Memory-efficient adaptation (up to 2x faster, 70% less VRAM):

```python
from training_hub import lora_sft

result = lora_sft(
    model_path="Qwen/Qwen2.5-7B-Instruct",
    data_path="./training_data.jsonl",
    ckpt_output_dir="./outputs",
    lora_r=16,
    lora_alpha=32,
    num_epochs=3,
    learning_rate=2e-4,
)
```

**QLoRA (4-bit):** Add `load_in_4bit=True` for large models on limited VRAM.

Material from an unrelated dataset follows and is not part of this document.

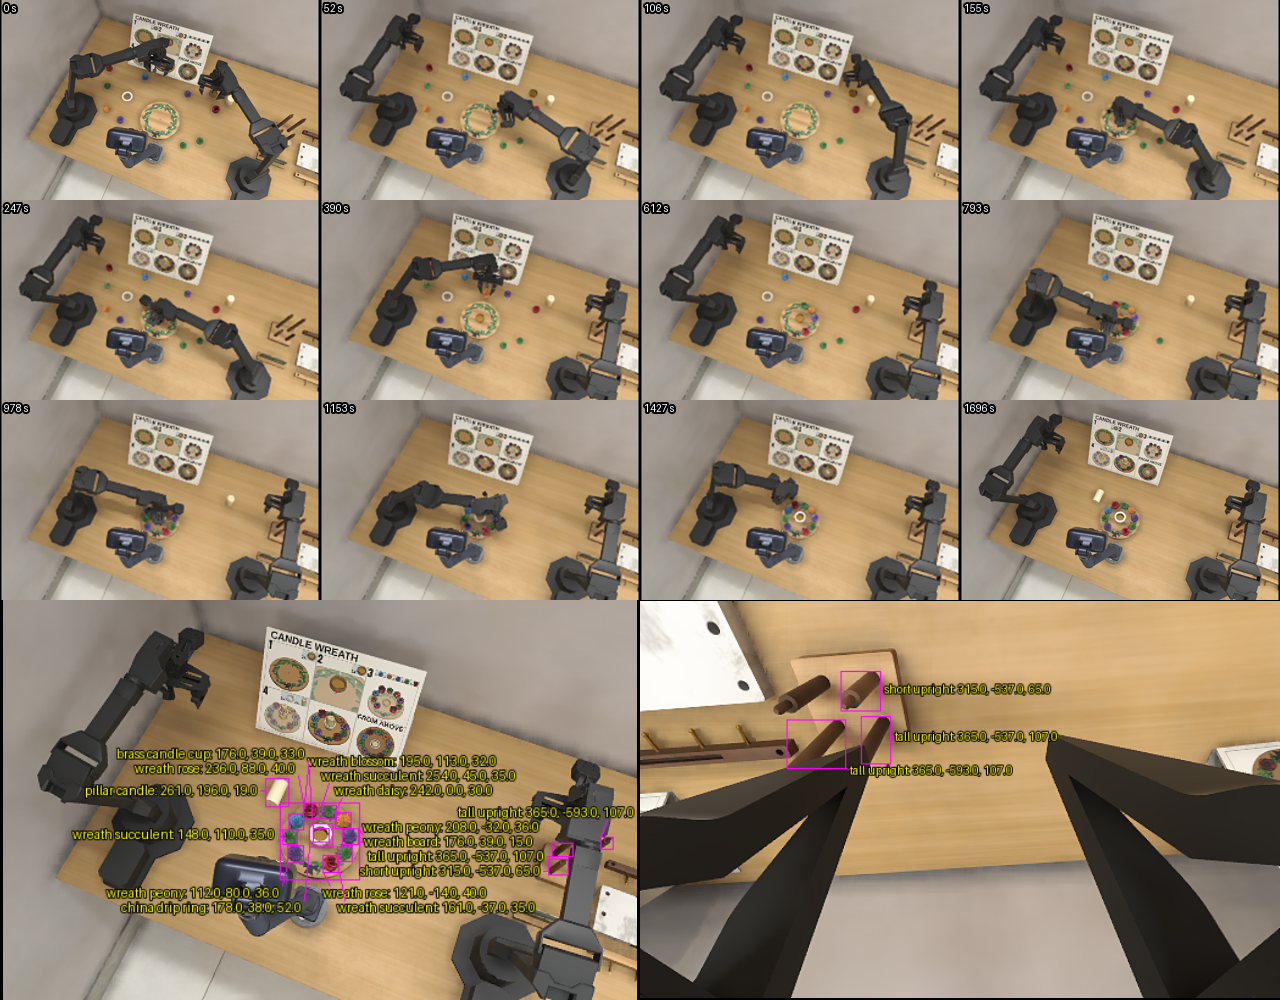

### OSFT (Continual Learning)

Adapt without catastrophic forgetting:

```python
from training_hub import osft

result = osft(
    model_path="meta-llama/Llama-3.1-8B-Instruct",
    data_path="./domain_data.jsonl",
    ckpt_output_dir="./checkpoints",
    unfreeze_rank_ratio=0.25,
    effective_batch_size=16,
    learning_rate=2e-5,
)
```

For all parameters, see [ALGORITHMS.md](ALGORITHMS.md).

## Hardware Support

| Hardware | VRAM | Best For |
|----------|------|----------|
| RTX 5090 | 32GB | 8B LoRA, 70B QLoRA |
| DGX Spark | 128GB | 70B SFT |
| H100 | 80GB | 14B SFT, 70B LoRA |
| 8×H100 | 640GB | 70B SFT |

```bash
# Check if your config fits
python scripts/estimate_memory.py \
  --model meta-llama/Llama-3.1-70B-Instruct \
  --method lora \
  --hardware h100 \
  --num-gpus 8
```

For hardware-specific configs, see [HARDWARE.md](HARDWARE.md).

## Scaling

**Multi-GPU:**
```python
result = sft(..., nproc_per_node=8)
```

**Multi-node:**
```python
result = sft(..., nnodes=2, node_rank=0, nproc_per_node=8, rdzv_endpoint="0.0.0.0:29500")
```

For Slurm, Kubernetes, and datacenter deployments, see [SCALE.md](SCALE.md).

## Algorithm Selection

| Scenario | Method |
|----------|--------|
| First-time fine-tuning, large dataset | SFT |
| Memory constrained | LoRA |
| Very large model (70B+), limited VRAM | LoRA + QLoRA |
| Preserve existing capabilities | OSFT |
| Domain adaptation, small dataset | OSFT |

## Documentation

| Topic | File |
|-------|------|
| Hardware profiles & configs | [HARDWARE.md](HARDWARE.md) |
| All algorithm parameters | [ALGORITHMS.md](ALGORITHMS.md) |
| Data formats & conversion | [DATA-FORMATS.md](DATA-FORMATS.md) |
| Datacenter & cluster setup | [SCALE.md](SCALE.md) |
| Model evaluation | [EVALUATION.md](EVALUATION.md) |
| vLLM inference & serving | [INFERENCE.md](INFERENCE.md) |
| Advanced techniques | [ADVANCED.md](ADVANCED.md) |
| Model-specific configs | [MODELS.md](MODELS.md) |
| Troubleshooting | [TROUBLESHOOTING.md](TROUBLESHOOTING.md) |
| Distributed training | [DISTRIBUTED.md](DISTRIBUTED.md) |

## Utility Scripts

| Script | Purpose |
|--------|---------|
| `recommend_config.py` | Generate optimal config for model + hardware |
| `estimate_memory.py` | Estimate GPU memory requirements |
| `validate_dataset.py` | Validate JSONL dataset format |
| `convert_to_jsonl.py` | Convert CSV, Alpaca, ShareGPT to JSONL |

## Troubleshooting

**CUDA OOM:** Reduce `max_tokens_per_gpu`, use LoRA + QLoRA, or add GPUs

**Dataset errors:** Run `python scripts/validate_dataset.py` first

**LoRA multi-GPU:** Requires `torchrun --nproc-per-node=N script.py`

**Training diverges:** Lower `learning_rate` (try 1e-5 for SFT, 1e-4 for LoRA)

For more, see [TROUBLESHOOTING.md](TROUBLESHOOTING.md).